不定期更新
2005.11.15


 「実録JBC・後」

「実録・JBC(後)」  競馬の話題とは、基本的にナマものであり足が早い。11月3日「JBC」が終わり、すでに10日以上も過ぎてしまった。古今、賞味期限切れの観戦記など、犬も食わないといわれている(たぶん)。で、レースの細々は改めて触れないことにした。代わりに久々に遠征した名古屋雑感、どうでもいいことを書かせていただく。タイトルの“実録”とはぜんぜん合わない。自分勝手ですみません。
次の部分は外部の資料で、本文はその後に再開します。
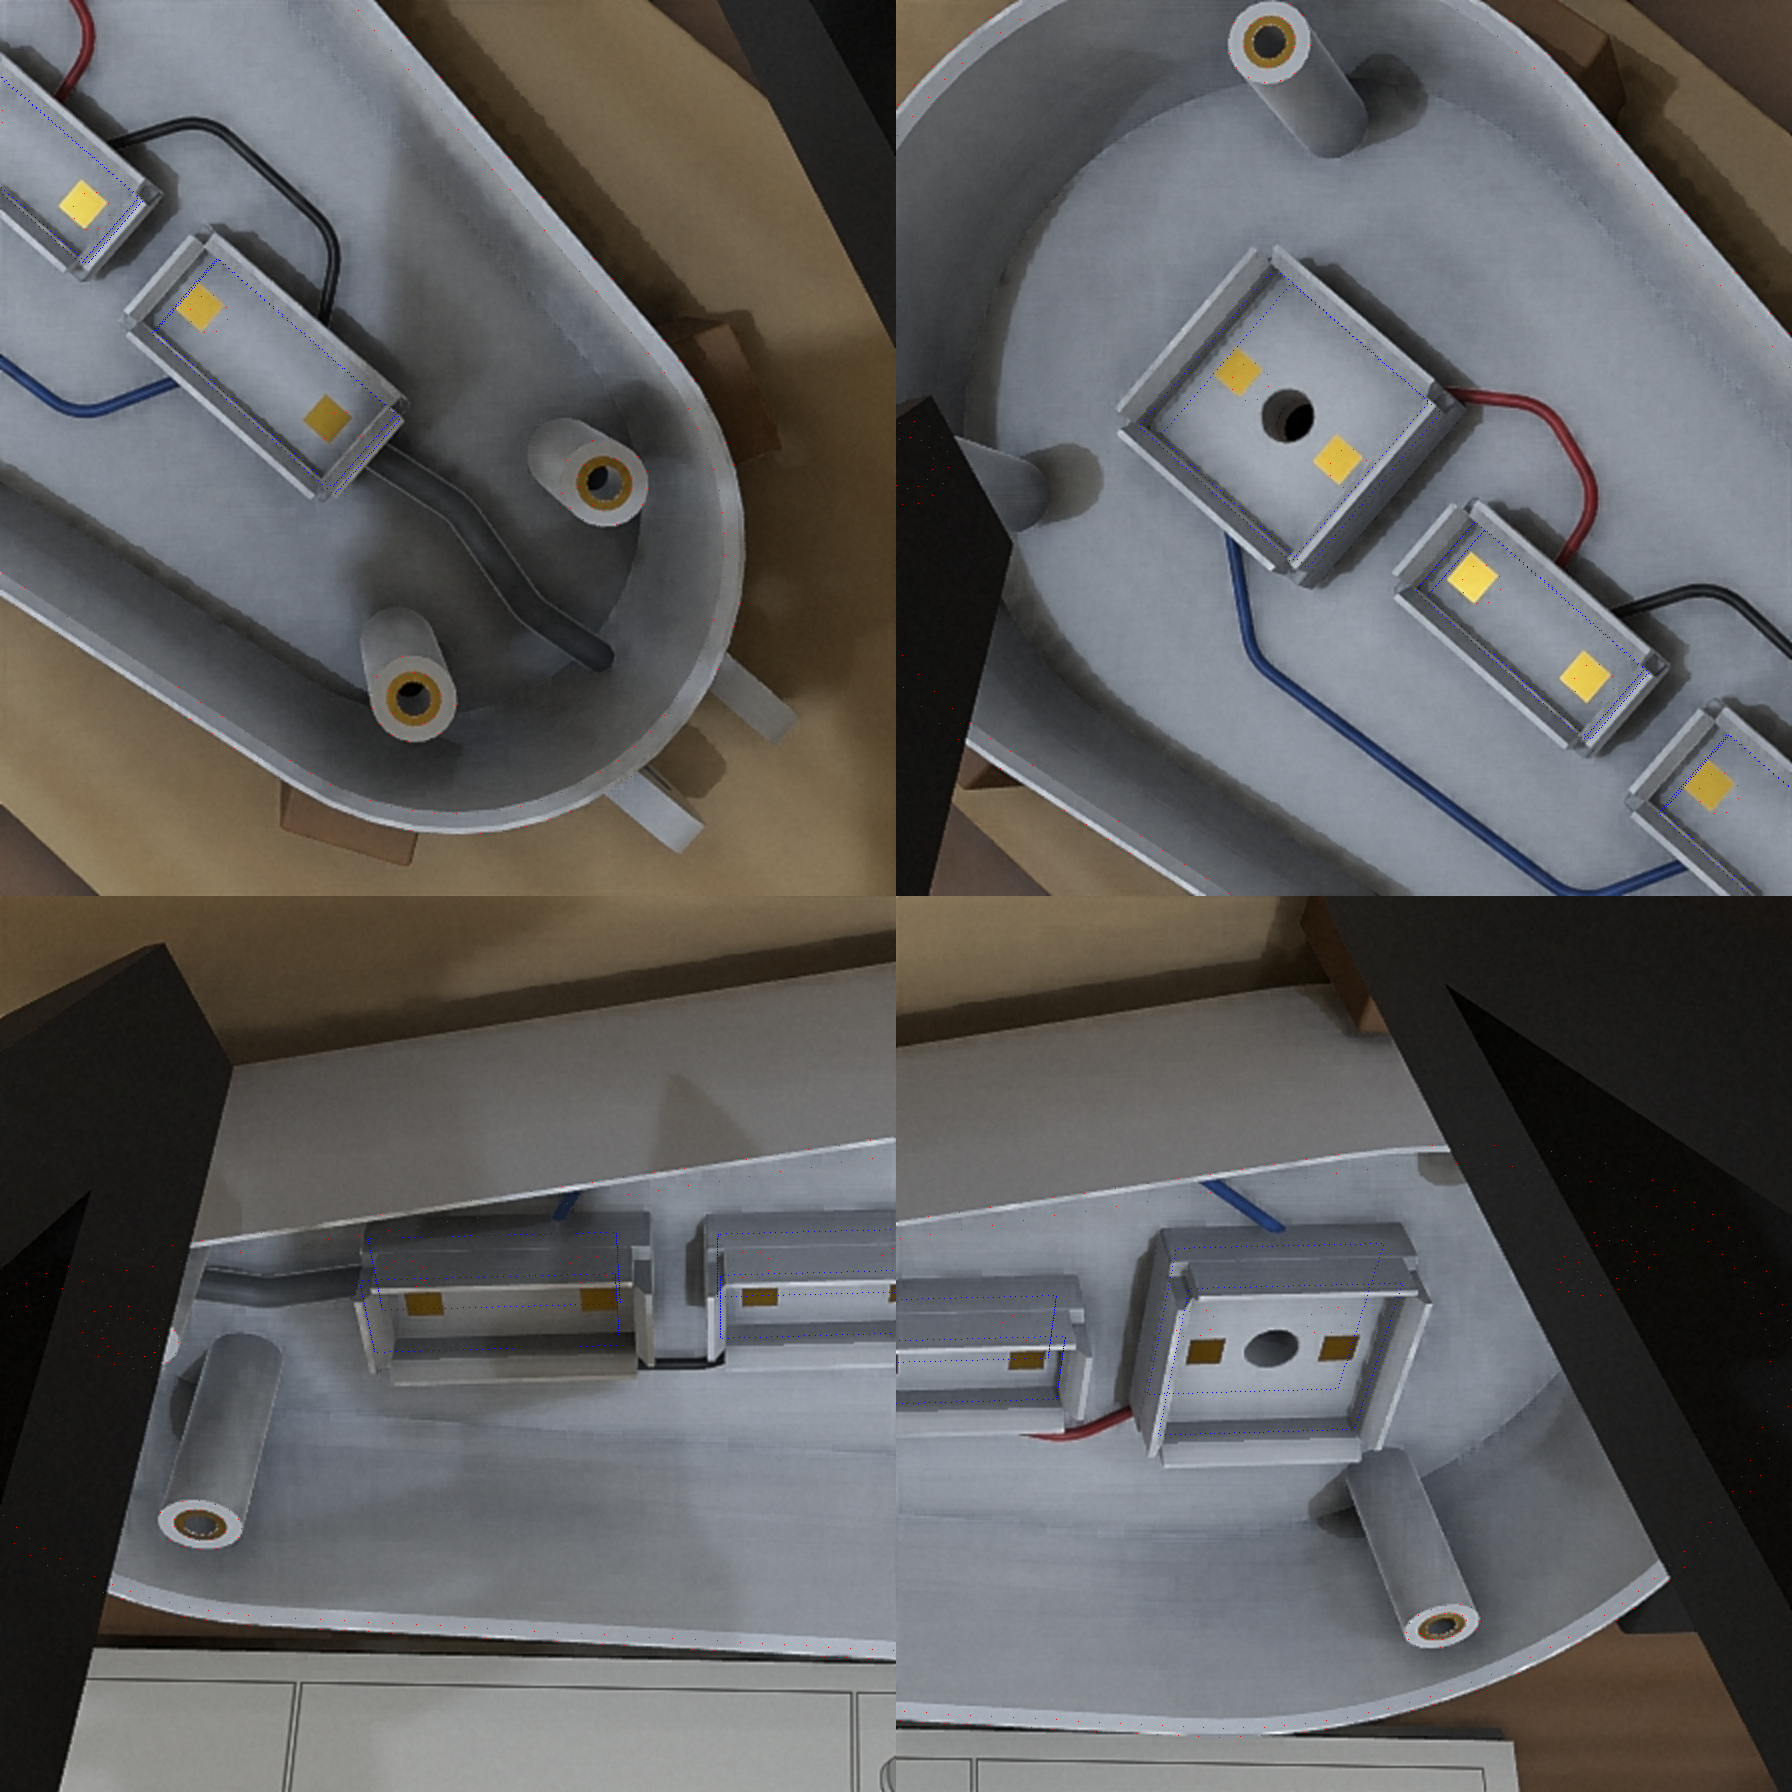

 その当日。最初は早朝出発、競馬場入り前に名古屋城など見てこようと思ったのだが(筆者は隠れ観光好き)、ヤボ用で断念し、品川11時の新幹線になった。「のぞみ」は1時間におよそ5本、どんどん出ている。知らなかった。以前は、ひかり、ひかり、こだま…、ときどき「のぞみ」ではなかったか。ともあれホームに滑り込んできたのぞみは、拍子抜けの閑散だった。名古屋まで90分、確かに驚異的な速さだけれど、すでに希少価値が薄れている。さらに片道10070円(自由席)の割高感。たとえばこの10070円は、松屋の牛めし350円×30日に相当する。時間を金で買う時代は終わった、そういえないこともない。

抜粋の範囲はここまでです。